Kluck diskutiert nicht, differenziertes Zuendedenken scheint ihm ein Graus, er feiert lieber seine alles ablehnenden Meinungen. Manchmal gelingen dabei witzige Sprachspielereien, manchmal irrwitzige Vergleiche: „Wie der Kapitalismus ist der Krebs eine reine Zivilisationskrankheit. Kaum hat er einen Laden eröffnet, muss er auch schon den nächsten aufmachen“. Der Text sieht auf dem ersten Blick zwar dialogischer geschrieben aus als die bisher uraufgeführten Suaden, kommt aber genauso aggressiv, szenisch und gedanklich sprunghaft, unfertig daher. Ist auch wieder ein drauflosmäandernder Monolog. Denn Kluck entwickelt und charakterisiert keine Figuren, skizziert nur Klischees, nennt sie „Ganzoben“, „Tochtersohn“, „Sicherdoch“. Die meisten Sprechakte aber sind „ich“ zugeordnet. Kluck ist viele: alle die ihn prägten und zum Das-lass-ich-mir-nicht-bieten-Denken anregten. Hass trifft Selbsthass. So gerät Kluck beim Schreiben immer weiter in Rage, federt diese aber ab und an mal selbstironisch ab. „Beschwerdeprofi“ nennt er sich und erwähnt auch zwei Wutbürger, die mit Gift und Galle kulinarisch sternewürdigere Theatermenüs kochen konnten/können: Thomas Bernhard und Sibylle Berg.

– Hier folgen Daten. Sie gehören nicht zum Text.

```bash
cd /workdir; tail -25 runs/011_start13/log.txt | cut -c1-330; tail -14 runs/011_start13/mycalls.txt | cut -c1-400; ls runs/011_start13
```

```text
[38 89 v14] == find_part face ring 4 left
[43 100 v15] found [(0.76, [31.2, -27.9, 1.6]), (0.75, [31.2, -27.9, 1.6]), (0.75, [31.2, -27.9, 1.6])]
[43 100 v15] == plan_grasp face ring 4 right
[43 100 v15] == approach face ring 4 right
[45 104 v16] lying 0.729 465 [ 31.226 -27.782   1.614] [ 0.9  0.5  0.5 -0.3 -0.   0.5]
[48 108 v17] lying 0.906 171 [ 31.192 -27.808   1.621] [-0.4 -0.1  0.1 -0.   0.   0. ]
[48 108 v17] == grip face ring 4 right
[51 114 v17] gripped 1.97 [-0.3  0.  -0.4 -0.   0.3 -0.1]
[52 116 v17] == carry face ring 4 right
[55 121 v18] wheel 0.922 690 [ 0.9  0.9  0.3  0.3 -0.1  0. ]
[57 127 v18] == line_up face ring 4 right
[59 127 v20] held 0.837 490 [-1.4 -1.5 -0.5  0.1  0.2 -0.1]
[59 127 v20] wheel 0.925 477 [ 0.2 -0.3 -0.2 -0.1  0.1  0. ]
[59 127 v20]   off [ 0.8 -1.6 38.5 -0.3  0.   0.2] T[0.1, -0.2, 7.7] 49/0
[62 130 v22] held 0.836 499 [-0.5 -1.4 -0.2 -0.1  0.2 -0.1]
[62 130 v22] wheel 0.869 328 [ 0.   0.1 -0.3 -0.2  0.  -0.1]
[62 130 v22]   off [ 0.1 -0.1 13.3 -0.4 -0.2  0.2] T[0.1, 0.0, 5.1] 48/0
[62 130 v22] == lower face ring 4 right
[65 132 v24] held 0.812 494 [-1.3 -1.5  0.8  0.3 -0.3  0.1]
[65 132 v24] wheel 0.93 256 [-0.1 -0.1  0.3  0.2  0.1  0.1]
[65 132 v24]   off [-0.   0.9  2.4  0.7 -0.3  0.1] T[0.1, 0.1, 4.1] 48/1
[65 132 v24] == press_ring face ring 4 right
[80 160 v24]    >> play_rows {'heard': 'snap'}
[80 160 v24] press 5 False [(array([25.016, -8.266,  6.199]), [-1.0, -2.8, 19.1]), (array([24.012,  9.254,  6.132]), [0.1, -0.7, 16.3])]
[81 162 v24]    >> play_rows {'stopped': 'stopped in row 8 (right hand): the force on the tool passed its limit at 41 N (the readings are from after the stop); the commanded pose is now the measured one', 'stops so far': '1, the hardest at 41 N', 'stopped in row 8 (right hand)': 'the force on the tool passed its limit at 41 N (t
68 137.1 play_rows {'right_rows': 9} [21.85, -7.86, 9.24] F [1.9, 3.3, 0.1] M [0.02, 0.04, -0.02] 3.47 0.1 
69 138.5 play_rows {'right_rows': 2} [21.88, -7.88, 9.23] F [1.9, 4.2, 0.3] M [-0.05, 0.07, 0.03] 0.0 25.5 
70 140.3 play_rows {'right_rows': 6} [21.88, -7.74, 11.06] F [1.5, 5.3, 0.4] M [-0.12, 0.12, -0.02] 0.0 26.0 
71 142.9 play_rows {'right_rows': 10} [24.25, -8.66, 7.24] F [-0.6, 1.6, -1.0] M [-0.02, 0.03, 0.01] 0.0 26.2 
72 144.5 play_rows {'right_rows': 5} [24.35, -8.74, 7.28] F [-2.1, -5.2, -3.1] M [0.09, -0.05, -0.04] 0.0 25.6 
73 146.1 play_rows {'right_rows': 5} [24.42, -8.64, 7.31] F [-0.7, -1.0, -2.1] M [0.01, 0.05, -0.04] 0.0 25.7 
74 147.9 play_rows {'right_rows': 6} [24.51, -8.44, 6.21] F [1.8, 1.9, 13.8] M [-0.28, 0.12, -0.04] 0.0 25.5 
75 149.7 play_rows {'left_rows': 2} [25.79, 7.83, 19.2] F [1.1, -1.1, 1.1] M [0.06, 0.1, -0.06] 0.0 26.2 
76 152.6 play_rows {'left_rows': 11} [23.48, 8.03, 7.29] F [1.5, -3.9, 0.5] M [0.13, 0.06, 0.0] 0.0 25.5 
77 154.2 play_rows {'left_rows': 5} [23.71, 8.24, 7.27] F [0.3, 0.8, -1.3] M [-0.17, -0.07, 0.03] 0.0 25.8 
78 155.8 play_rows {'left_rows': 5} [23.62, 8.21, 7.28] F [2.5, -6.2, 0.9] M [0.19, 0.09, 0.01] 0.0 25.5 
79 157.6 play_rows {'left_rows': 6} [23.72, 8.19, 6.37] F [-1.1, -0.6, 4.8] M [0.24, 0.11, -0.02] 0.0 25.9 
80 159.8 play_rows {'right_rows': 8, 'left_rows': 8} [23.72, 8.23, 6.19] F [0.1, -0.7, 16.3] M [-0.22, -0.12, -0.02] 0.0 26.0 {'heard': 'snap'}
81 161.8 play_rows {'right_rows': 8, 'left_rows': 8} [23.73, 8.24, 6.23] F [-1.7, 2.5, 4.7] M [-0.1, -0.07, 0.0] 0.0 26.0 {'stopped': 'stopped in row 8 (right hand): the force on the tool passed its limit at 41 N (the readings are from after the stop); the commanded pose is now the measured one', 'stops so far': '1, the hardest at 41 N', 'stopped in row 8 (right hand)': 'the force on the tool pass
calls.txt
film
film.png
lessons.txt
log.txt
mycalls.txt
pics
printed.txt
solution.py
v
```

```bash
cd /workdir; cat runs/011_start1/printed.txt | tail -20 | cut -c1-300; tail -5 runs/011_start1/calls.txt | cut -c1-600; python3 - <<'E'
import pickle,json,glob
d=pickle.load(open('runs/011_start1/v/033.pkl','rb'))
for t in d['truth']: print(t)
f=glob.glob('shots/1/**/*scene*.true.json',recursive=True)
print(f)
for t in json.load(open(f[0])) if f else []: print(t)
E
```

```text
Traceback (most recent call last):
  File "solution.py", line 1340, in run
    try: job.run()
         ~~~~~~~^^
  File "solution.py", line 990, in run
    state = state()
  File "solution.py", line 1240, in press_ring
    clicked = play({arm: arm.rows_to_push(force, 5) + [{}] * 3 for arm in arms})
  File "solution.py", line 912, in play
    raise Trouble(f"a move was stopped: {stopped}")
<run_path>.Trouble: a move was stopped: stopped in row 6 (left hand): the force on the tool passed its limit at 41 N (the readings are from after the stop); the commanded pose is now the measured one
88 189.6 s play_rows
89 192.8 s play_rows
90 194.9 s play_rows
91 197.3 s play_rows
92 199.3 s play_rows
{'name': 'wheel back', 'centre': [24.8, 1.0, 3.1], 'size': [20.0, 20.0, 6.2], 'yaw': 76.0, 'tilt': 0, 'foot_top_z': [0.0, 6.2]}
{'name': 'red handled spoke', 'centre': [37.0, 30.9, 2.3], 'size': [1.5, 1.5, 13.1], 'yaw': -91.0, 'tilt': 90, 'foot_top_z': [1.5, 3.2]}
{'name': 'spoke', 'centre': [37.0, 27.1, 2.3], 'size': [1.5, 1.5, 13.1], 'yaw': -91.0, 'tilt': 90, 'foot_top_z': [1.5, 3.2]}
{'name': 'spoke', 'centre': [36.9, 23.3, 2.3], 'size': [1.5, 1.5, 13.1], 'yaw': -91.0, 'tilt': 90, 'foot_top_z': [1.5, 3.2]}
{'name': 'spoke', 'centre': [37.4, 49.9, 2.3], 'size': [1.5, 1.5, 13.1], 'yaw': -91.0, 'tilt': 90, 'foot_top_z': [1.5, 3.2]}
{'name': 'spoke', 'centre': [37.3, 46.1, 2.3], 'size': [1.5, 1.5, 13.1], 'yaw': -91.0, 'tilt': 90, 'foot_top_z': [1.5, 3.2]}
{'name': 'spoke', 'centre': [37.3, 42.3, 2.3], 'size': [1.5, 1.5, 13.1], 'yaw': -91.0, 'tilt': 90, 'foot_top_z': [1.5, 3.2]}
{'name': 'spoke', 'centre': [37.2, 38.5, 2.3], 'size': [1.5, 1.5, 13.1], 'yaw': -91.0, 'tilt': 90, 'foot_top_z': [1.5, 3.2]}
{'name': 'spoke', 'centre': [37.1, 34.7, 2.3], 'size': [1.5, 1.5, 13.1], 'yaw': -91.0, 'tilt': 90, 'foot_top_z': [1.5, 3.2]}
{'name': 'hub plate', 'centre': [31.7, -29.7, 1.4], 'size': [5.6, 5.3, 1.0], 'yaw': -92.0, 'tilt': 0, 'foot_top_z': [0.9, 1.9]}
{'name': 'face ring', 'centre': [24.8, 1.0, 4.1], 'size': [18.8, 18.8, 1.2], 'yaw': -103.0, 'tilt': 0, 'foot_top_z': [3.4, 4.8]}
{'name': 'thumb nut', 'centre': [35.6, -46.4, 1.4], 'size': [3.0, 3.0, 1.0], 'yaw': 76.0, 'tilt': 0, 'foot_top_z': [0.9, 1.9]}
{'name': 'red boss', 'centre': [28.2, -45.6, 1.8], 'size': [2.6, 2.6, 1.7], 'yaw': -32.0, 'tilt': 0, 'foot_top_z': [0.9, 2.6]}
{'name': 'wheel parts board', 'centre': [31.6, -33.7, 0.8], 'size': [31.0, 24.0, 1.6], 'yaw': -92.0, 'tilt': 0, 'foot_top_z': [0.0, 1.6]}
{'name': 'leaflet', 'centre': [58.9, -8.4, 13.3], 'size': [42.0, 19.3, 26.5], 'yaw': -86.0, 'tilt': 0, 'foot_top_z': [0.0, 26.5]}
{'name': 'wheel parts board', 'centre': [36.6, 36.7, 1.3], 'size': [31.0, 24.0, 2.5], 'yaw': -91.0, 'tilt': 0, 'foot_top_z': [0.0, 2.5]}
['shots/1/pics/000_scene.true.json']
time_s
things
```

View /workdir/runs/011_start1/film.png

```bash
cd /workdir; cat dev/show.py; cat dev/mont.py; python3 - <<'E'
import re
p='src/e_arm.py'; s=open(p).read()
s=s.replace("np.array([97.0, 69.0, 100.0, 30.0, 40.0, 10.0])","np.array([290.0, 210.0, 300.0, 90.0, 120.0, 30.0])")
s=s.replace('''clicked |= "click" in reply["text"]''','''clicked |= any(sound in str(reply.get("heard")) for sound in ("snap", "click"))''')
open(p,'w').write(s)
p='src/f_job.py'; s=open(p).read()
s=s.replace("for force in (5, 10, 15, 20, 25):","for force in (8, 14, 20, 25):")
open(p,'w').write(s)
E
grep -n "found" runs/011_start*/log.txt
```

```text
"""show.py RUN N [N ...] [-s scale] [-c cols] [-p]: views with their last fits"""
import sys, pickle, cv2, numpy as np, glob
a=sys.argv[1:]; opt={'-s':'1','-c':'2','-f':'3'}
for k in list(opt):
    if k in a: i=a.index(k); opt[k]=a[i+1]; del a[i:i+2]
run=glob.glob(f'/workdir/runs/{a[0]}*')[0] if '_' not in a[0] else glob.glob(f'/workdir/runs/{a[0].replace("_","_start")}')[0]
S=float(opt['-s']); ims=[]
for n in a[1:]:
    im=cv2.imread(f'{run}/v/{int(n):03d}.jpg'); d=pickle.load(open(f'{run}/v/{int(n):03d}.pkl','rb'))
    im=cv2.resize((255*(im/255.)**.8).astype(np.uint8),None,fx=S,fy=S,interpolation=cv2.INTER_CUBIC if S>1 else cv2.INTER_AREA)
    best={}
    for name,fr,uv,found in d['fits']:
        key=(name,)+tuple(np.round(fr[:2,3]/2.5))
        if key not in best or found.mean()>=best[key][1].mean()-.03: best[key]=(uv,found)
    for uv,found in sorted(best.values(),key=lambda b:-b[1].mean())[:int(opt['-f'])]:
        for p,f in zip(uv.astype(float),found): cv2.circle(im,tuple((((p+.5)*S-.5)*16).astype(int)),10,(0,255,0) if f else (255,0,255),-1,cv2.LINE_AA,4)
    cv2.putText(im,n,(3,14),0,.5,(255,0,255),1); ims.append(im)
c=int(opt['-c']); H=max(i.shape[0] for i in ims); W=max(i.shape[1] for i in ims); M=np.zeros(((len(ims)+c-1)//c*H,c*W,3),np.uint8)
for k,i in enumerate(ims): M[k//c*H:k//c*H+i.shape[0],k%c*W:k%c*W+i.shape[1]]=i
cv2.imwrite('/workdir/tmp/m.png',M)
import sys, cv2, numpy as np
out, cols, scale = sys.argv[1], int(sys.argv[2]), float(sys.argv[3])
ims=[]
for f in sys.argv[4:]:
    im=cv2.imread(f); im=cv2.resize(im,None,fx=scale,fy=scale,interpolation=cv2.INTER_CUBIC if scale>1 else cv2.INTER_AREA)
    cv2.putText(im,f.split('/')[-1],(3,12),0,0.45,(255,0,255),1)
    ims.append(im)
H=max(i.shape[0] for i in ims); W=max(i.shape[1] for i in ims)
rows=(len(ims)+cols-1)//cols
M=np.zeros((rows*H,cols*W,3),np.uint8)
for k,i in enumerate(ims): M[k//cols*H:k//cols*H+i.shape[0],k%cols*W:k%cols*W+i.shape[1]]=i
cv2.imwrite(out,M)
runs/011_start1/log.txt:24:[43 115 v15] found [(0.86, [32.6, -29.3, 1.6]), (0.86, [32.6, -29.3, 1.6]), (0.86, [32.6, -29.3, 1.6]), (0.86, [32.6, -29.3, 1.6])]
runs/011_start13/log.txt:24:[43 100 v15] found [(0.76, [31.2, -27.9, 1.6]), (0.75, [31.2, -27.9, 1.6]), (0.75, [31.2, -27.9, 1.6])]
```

Mit resolutem Regiezugriff hätte es gelingen können, hinter die Rundumschlagtaktik Klucks zu schauen. So wie Antú Romero Nunes aus dem improvisatorischen Gestus des „Prinzips Meese“ ein jugendliches Lebensgefühl destillierte. Wie Anna Bergmann die „Froschfotzenlederfabrik“ zur prachtvollen Revue aufforstete, um den Wienern die DDR zu erklären. Oder wie Alice Buddeberg mit der Büroalltagssatire „Warteraum Zukunft“ etwas Grundsätzliches zur kapitalistischen Arbeitswelt sagen konnte. Markus Heinzelmann aber sucht vordergründige politische Brisanz, setzt trotz exzellentem Ensemble nur auf lustig-böses Trallala, reiht Kabarettnummern aneinander. Ratlos, irgendwie. Und ziellos. Wenn der Untergang der DDR mit dem Trojas parallelisiert wird, hat das zwar einen hübschen Stummfilm-Ulk zur Folge, kommt aber ohne analytische Tiefenschärfe daher. Den ganzen Abend über gibt’s viel Nebel, alle paar Minuten eine Gesangseinlage und die üblichen Live-Video-Spielereien. Aktionsreich laut wird Erregungsliteratur im Leerlauf vorgeführt. Das Publikum dämmerte vielfach still gelangweilt vor sich hin.